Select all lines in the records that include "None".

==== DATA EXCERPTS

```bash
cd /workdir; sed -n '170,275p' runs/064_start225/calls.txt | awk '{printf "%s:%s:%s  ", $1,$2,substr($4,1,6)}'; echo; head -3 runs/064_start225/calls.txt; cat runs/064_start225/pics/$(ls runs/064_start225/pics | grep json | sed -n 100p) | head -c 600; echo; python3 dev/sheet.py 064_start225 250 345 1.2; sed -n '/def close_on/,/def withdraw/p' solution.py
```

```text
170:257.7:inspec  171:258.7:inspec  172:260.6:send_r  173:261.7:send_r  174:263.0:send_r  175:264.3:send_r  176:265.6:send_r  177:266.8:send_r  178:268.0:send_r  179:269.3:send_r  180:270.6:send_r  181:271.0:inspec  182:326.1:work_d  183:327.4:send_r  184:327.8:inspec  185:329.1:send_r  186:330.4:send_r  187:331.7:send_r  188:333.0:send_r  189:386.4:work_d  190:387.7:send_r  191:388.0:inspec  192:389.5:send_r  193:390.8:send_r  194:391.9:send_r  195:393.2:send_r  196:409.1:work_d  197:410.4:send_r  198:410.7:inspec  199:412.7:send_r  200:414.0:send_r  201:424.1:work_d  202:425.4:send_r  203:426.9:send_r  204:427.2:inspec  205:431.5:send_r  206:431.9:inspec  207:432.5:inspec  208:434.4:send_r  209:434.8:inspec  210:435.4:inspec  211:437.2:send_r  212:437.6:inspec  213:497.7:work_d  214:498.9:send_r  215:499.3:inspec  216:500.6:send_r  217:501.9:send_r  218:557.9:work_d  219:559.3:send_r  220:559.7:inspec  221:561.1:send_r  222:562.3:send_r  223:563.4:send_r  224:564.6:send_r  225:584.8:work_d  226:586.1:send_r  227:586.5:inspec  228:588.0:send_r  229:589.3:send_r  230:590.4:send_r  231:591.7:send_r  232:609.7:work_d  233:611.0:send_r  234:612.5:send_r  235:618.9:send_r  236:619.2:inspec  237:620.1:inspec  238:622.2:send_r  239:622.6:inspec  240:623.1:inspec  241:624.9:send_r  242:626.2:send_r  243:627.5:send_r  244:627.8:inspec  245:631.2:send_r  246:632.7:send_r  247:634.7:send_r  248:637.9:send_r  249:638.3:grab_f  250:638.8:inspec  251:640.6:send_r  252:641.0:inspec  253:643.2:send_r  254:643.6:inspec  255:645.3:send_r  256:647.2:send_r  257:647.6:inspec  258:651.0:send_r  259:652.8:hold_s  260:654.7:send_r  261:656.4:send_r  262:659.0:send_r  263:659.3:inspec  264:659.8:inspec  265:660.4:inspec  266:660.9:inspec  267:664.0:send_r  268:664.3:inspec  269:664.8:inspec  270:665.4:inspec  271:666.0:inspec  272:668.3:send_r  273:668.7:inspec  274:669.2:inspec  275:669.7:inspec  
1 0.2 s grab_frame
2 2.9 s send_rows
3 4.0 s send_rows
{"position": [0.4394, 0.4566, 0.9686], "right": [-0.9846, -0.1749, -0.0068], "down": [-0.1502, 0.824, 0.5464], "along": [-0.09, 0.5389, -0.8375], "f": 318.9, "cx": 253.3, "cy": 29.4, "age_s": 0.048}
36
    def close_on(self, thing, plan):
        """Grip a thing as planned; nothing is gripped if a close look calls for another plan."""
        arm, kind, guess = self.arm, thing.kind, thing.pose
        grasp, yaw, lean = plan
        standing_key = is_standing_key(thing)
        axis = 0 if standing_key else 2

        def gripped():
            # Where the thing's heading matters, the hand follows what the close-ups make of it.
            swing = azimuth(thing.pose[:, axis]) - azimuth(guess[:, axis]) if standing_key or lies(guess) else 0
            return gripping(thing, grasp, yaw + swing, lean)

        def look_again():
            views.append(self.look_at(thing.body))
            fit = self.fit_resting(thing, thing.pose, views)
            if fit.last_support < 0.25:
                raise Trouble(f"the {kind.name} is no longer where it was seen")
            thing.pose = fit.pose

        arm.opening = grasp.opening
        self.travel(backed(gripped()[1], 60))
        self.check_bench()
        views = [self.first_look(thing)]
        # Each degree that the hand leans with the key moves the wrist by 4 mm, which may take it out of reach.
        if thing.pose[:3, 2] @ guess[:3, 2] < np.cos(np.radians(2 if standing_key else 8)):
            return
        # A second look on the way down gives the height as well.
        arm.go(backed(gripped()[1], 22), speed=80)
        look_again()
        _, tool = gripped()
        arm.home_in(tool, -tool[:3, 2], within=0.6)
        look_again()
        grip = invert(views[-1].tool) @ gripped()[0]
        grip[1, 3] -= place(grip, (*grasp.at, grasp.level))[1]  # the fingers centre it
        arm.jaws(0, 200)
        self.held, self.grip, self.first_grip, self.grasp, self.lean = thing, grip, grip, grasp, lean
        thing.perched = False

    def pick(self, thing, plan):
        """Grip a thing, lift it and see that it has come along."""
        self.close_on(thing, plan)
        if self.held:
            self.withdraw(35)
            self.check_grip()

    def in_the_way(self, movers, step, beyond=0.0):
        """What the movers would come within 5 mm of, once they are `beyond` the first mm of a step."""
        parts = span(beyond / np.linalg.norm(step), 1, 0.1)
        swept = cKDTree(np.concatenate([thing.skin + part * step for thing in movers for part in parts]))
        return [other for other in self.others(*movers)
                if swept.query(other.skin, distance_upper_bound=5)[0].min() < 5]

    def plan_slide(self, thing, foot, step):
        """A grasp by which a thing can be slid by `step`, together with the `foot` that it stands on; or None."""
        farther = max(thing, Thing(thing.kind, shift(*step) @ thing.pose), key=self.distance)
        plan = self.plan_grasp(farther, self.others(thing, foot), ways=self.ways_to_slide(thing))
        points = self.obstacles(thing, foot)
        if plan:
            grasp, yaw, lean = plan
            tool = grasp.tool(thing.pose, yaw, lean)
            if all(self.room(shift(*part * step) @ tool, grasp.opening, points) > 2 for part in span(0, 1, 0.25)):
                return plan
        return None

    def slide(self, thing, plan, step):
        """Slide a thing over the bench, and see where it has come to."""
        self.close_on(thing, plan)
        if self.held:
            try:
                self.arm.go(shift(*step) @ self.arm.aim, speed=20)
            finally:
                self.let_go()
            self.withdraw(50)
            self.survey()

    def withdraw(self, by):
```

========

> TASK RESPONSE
        """A grasp by which a thing can be slid by `step`, together with the `foot` that it stands on; or None."""
        return None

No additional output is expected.